L’énergie à l’heure des choix: lesquels?

La conférence de Glasgow sur le climat, la publication de nombreux rapports sur les scénarios énergétiques dont le World Energy Outlook 2021 de l’Agence Internationale de l’Energie (AIE) et, en France, celle des scénarios pour 2050 de RTE, et du plan gouvernemental pour la « France de 2030 » ont mis à l’ordre du jour la question énergétique et donc des choix d’une stratégie. Il est utile de faire le point quelques semaines avant une année qui pourrait être décisive avec, en France, la perspective d’une élection présidentielle.

L’AIE dans son World Energy Outlook 2021 a proposé des scénarios qui sont une feuille de route pour l’énergie mondiale d’ici à 2050. Le plus volontariste, Net Zero Emission by 2050 (NZE), « prévoit » que la planète annulerait ses émissions nettes de CO2 d’origine énergétique (75 % des émissions), en 2050, limitant ainsi à 1.5°C le réchauffement climatique. La consommation d’énergie baisserait de 17%, celle du pétrole et de gaz naturel de 70%, celle de charbon serait marginale, celle d’électricité doublerait. Celle-ci serait produite à 88% par des filières renouvelables (solaire, éolien et hydraulique) et le nucléaire (7-8%), avec un développement de la production d’hydrogène par électrolyse de l’eau.

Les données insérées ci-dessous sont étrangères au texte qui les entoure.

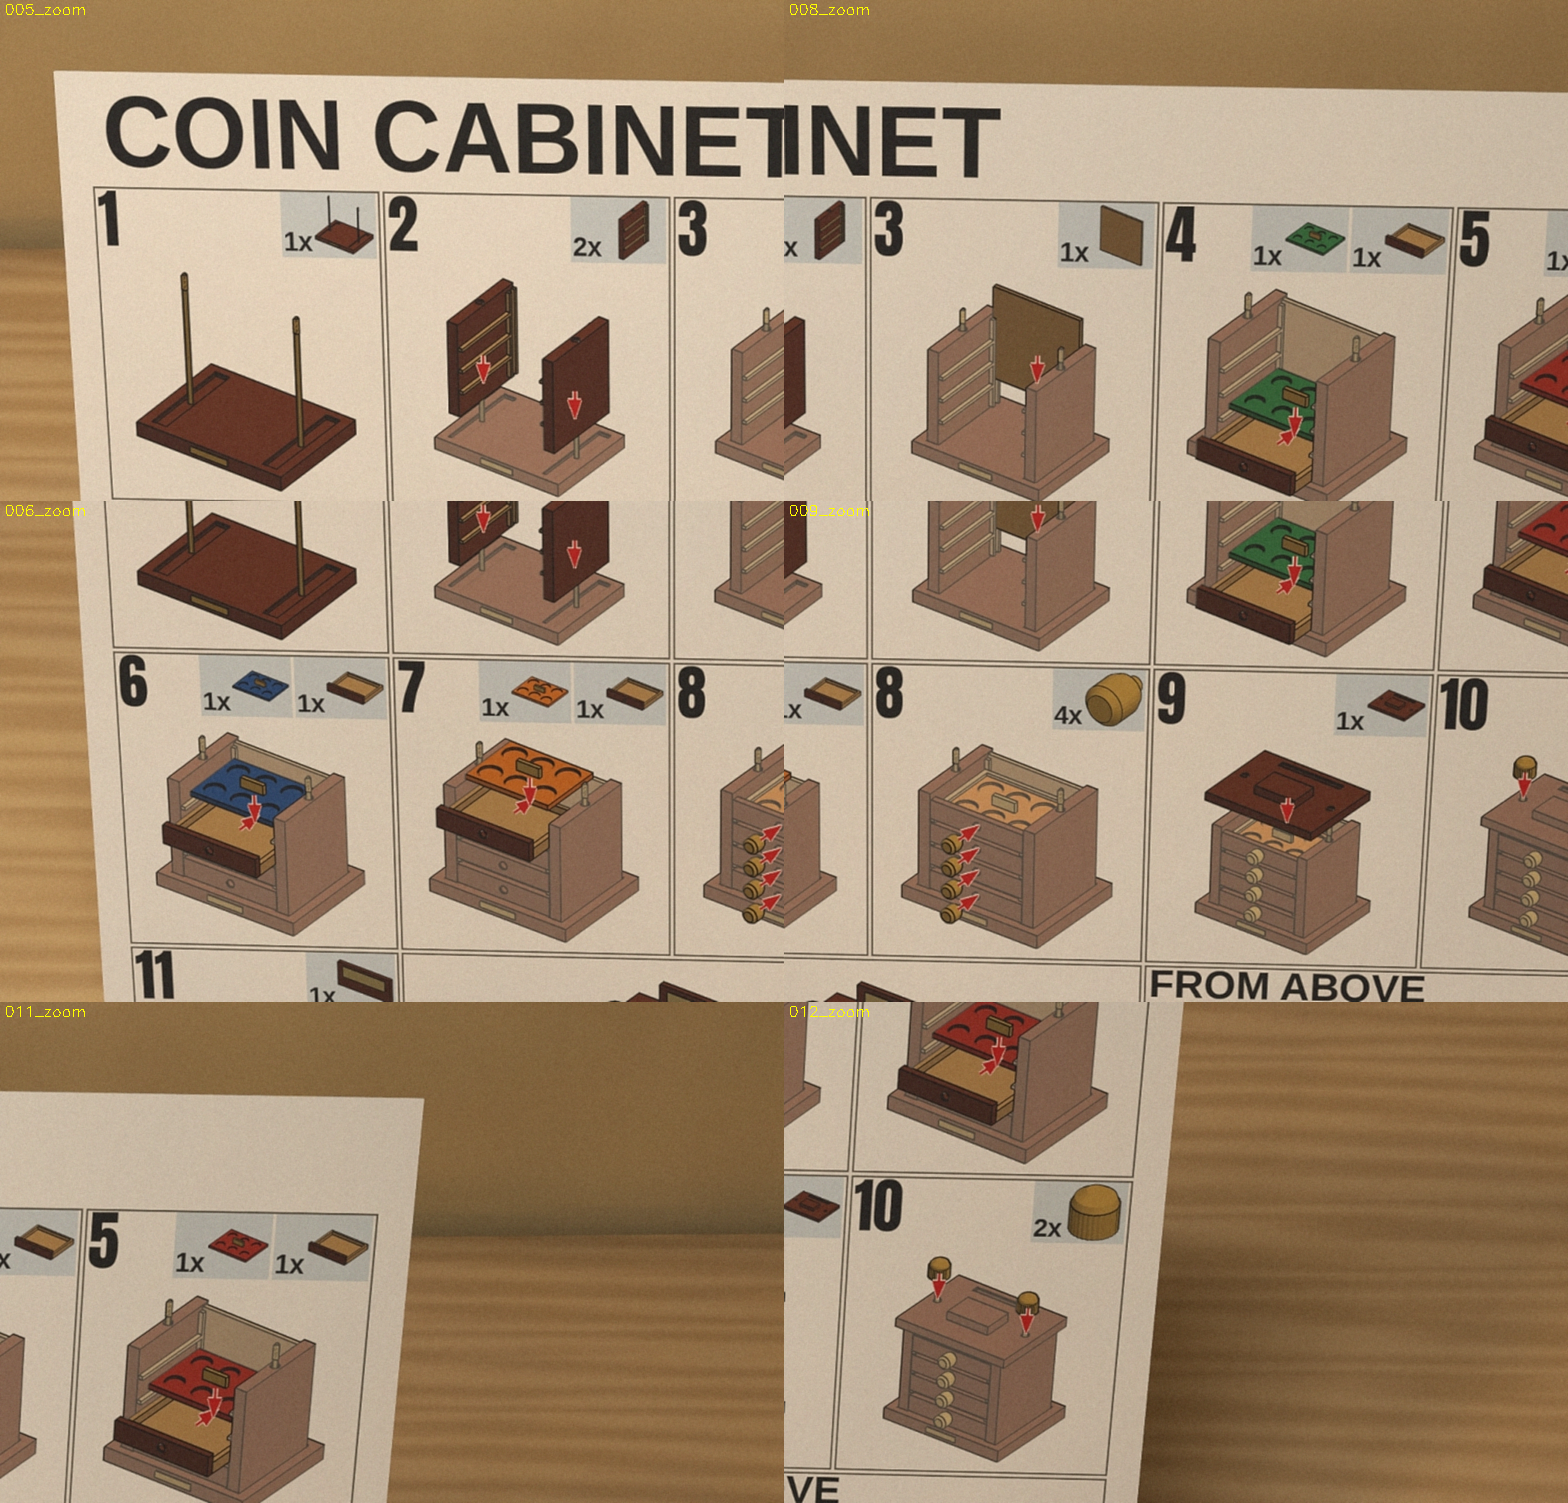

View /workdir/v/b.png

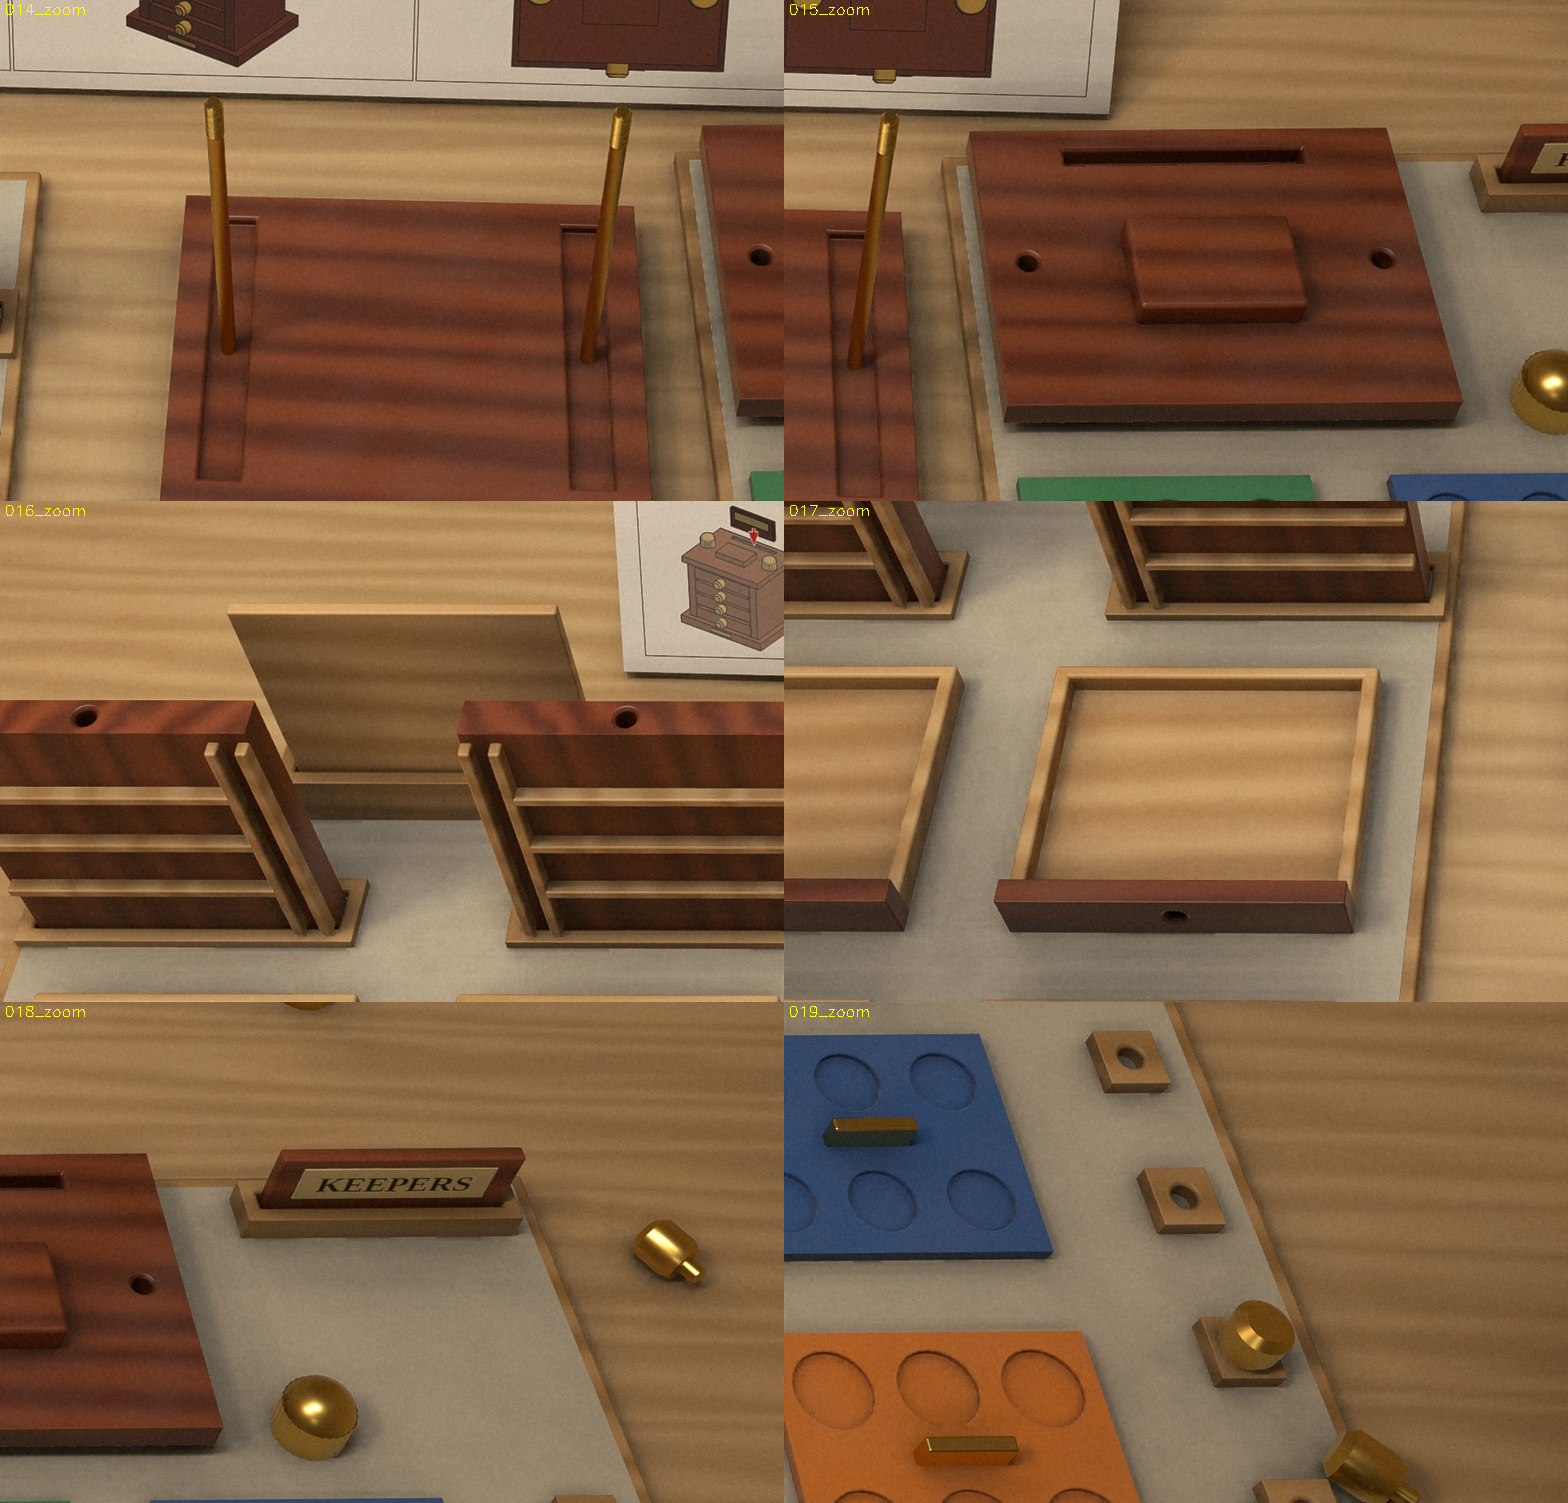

Il requiert des investissements massifs de près de 5000 Mds $/an dès 2030 (4,5% du PIB mondial au lieu de 2,5% sur la période 2016-2020).  Un second scénario, Announced Pledges Scenario » (APS), tient compte des nouveaux engagements pris par une cinquantaine d’Etats (dont les pays de l’UE, la Chine et les Etats-Unis) de réduire leurs émissions de CO2 et assurer leur neutralité carbone vers 2050-2060, mais il aboutirait à un réchauffement climatique de 2.1°C en 2100.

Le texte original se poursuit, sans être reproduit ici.